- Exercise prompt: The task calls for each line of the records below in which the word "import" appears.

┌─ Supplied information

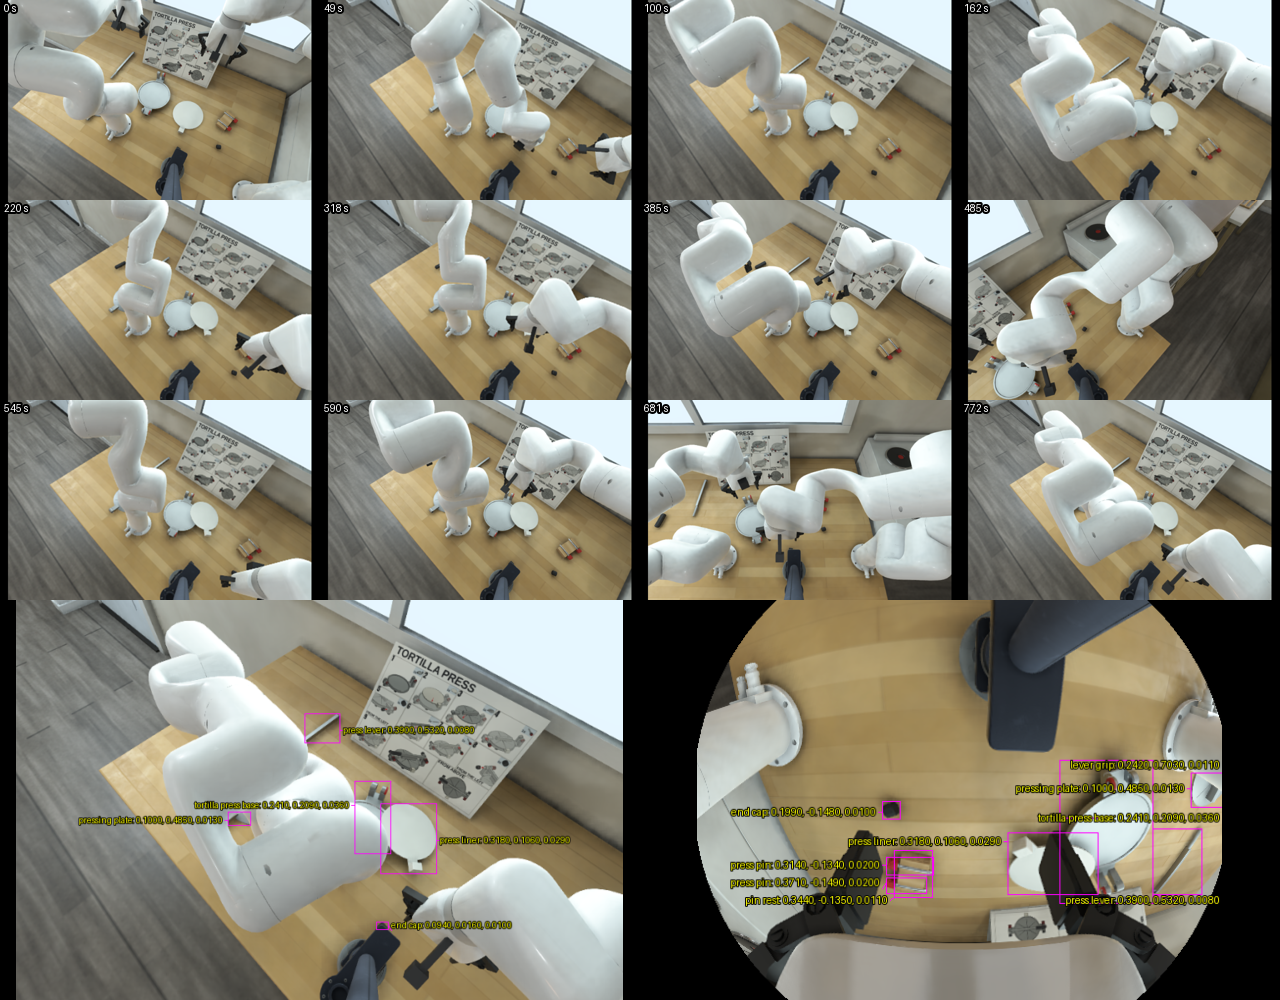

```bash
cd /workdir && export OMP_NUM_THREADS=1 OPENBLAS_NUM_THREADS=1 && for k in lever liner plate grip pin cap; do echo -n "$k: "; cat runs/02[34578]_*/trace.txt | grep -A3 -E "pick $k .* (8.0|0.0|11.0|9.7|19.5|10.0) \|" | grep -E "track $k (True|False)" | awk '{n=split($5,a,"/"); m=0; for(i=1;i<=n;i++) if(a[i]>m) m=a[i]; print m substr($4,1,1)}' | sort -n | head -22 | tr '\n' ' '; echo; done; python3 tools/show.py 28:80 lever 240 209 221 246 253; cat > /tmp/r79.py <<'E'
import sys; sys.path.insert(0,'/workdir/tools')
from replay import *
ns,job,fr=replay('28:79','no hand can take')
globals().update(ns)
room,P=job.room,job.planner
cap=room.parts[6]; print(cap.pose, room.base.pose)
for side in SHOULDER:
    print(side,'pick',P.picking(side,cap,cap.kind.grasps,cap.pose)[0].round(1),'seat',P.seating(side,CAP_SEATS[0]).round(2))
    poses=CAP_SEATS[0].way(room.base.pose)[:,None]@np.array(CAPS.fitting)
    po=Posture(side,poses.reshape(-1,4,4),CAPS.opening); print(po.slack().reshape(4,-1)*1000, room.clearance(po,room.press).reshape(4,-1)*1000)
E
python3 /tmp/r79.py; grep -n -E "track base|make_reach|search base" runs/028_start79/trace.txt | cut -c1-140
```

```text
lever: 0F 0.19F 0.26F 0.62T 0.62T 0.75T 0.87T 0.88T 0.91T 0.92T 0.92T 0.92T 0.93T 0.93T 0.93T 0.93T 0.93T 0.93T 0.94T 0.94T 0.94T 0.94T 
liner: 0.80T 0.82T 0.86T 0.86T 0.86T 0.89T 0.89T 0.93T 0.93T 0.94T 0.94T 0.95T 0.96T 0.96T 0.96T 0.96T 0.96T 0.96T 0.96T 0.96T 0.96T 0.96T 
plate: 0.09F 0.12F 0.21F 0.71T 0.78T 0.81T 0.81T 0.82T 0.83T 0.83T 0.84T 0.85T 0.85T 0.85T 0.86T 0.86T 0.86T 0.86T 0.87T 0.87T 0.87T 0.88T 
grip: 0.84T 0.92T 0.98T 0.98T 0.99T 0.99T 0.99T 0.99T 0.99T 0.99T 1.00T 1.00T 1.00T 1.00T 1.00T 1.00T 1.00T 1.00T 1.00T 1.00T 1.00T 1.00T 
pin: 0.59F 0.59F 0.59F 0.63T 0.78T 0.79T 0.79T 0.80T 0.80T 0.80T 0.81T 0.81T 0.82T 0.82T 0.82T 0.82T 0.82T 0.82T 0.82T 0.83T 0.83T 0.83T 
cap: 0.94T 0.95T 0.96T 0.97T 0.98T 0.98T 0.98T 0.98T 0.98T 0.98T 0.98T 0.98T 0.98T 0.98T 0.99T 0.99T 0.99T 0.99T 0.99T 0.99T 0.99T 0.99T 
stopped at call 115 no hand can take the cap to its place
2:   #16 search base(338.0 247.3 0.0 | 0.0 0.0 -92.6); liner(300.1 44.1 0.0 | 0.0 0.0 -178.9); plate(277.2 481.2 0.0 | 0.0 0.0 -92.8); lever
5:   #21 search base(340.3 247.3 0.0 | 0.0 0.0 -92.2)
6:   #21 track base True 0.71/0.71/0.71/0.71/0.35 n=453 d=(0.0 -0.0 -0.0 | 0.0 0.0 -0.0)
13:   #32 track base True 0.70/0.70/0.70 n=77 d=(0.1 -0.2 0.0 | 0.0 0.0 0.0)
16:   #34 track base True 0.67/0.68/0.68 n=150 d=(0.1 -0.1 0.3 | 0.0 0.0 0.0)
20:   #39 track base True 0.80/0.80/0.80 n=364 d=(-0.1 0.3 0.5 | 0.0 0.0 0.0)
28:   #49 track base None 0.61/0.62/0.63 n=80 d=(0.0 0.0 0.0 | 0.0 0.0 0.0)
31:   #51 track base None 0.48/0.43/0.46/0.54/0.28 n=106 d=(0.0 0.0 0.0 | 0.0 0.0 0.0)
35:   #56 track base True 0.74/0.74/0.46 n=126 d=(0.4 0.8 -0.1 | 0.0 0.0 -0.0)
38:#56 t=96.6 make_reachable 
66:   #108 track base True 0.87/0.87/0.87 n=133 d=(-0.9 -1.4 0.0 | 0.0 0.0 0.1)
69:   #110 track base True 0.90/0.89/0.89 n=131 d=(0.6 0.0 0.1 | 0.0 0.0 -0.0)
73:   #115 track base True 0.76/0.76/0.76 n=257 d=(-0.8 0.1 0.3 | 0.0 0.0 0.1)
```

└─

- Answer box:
import sys; sys.path.insert(0,'/workdir/tools')
from replay import *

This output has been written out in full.